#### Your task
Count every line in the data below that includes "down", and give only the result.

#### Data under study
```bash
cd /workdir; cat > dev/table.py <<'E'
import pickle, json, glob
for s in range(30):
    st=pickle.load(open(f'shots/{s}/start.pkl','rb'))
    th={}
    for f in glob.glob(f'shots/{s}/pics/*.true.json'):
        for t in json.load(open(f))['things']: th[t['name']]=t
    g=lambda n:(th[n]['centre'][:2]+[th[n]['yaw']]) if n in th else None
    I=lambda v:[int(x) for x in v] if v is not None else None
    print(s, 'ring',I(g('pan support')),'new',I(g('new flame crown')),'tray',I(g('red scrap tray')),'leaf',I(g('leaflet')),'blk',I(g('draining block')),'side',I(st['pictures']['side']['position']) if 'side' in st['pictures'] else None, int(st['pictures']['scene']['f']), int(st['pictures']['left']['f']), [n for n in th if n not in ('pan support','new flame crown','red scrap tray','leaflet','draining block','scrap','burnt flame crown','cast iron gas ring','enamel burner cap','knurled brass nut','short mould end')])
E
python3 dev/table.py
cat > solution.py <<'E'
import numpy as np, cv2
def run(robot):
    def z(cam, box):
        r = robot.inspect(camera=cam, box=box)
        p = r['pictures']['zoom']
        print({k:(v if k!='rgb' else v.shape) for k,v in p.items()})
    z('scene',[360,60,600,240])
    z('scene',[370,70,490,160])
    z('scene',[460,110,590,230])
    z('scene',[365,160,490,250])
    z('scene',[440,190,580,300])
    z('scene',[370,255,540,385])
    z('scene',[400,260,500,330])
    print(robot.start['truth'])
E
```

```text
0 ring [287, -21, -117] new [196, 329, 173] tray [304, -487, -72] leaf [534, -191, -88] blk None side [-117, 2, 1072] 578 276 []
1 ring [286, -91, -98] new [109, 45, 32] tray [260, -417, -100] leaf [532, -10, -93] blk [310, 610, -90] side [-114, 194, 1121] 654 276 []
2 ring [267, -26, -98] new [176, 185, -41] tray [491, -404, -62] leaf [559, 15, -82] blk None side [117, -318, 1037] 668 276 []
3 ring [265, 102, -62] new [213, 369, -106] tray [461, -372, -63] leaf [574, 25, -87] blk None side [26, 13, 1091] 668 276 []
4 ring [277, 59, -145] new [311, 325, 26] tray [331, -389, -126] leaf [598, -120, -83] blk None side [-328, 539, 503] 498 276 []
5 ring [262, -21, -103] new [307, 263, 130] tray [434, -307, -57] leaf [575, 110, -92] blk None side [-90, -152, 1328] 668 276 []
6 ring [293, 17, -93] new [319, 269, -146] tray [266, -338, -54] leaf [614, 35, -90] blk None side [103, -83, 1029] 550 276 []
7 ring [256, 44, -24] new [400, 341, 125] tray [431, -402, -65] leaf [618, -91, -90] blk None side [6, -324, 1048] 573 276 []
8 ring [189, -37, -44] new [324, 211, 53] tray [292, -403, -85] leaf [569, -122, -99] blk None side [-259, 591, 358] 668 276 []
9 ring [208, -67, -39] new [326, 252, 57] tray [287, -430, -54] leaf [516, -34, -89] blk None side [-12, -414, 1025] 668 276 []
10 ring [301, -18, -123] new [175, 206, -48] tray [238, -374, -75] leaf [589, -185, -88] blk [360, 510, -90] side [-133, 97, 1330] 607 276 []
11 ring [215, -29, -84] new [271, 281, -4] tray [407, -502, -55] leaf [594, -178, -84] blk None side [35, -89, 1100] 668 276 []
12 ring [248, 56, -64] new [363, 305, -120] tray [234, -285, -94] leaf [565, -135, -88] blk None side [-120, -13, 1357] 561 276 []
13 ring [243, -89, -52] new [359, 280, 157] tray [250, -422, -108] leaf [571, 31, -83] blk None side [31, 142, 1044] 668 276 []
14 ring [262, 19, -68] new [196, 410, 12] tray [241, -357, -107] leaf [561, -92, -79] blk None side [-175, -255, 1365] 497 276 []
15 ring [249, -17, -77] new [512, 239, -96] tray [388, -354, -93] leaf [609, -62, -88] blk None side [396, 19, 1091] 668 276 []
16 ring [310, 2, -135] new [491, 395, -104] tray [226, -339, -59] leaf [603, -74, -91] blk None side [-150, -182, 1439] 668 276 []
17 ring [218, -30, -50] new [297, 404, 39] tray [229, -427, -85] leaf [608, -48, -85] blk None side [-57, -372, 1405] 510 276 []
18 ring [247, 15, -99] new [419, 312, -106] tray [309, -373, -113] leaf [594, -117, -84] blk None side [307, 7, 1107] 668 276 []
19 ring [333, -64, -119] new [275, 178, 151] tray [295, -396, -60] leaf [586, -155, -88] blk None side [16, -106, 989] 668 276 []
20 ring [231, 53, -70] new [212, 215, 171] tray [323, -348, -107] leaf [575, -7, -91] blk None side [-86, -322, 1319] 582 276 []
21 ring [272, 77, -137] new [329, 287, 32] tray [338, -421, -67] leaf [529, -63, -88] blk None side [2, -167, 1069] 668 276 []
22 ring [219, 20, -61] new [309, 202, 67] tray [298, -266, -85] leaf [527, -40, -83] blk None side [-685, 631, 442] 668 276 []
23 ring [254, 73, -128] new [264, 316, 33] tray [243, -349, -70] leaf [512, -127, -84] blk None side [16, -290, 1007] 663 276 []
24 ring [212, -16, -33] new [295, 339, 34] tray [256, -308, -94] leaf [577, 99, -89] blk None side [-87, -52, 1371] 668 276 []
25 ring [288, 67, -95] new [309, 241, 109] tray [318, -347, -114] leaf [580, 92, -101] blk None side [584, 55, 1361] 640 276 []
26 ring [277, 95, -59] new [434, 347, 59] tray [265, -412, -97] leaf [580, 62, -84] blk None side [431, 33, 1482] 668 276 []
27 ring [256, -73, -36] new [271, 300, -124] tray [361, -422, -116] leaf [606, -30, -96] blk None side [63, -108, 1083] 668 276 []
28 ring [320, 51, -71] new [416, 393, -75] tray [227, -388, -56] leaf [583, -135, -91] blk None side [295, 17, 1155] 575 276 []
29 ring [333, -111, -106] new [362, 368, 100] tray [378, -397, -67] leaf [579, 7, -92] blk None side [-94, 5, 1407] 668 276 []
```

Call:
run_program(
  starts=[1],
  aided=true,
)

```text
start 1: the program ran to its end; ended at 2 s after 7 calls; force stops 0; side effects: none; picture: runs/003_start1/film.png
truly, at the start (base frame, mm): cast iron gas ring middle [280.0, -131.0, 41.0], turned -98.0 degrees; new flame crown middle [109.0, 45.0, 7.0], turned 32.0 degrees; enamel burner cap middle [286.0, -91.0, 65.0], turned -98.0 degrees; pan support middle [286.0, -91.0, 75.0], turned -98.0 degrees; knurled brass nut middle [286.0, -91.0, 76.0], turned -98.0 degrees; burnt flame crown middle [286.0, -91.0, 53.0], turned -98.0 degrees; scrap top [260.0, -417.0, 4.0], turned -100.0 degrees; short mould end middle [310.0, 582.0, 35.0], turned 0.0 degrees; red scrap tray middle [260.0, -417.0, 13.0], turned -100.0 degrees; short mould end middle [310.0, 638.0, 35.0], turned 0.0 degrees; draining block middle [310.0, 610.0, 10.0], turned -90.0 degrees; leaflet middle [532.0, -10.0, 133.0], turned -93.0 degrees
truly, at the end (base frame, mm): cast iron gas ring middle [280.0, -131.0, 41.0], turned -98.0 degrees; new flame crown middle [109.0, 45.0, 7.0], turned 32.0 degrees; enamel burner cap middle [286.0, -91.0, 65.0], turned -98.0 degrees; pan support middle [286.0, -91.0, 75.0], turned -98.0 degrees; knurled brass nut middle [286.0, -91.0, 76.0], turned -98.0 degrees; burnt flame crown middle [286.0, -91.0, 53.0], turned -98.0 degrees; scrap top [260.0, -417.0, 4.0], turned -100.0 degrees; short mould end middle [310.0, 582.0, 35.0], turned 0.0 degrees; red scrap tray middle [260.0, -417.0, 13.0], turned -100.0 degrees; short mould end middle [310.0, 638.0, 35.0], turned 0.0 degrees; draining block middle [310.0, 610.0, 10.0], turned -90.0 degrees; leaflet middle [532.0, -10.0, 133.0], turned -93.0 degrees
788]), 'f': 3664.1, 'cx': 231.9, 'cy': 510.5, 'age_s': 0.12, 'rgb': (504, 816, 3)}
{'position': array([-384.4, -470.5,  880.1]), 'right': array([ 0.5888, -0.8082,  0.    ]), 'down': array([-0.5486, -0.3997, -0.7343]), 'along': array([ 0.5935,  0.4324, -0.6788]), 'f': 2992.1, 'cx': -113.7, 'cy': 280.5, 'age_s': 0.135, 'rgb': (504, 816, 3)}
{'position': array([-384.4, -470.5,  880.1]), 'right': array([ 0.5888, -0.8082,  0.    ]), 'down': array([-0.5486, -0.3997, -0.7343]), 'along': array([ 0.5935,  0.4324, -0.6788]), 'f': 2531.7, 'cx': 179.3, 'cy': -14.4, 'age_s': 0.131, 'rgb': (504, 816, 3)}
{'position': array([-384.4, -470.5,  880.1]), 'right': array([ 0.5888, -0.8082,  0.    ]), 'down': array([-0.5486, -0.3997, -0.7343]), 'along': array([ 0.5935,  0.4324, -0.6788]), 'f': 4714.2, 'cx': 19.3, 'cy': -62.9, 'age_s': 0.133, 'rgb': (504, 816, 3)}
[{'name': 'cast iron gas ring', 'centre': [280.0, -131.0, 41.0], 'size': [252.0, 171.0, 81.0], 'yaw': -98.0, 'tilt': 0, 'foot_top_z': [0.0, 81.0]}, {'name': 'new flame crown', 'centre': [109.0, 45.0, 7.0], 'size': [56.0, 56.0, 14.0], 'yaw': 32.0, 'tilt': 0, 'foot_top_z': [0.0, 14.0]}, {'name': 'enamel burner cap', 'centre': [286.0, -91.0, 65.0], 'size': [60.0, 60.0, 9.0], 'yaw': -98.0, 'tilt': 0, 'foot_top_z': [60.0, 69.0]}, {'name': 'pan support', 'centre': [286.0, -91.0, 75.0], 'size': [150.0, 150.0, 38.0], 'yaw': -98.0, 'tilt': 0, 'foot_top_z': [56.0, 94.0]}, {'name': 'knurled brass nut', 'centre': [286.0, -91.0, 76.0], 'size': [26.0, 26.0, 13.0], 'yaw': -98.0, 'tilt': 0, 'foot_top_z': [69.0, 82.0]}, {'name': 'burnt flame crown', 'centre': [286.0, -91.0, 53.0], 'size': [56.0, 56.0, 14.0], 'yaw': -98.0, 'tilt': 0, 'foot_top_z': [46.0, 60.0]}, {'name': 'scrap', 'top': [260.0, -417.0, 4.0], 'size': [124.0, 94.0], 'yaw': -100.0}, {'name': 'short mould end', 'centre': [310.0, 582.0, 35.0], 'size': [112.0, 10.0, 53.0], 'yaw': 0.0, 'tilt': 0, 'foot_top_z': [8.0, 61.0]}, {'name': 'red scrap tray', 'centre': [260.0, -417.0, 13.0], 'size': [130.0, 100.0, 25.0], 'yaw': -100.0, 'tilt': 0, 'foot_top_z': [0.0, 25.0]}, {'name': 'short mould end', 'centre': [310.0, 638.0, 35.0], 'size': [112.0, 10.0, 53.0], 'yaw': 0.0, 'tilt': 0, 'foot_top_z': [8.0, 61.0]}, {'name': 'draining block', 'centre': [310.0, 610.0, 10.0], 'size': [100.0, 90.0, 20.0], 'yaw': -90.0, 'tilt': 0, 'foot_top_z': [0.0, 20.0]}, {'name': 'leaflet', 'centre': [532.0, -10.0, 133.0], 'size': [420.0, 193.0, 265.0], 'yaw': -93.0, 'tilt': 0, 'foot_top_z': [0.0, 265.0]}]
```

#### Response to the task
3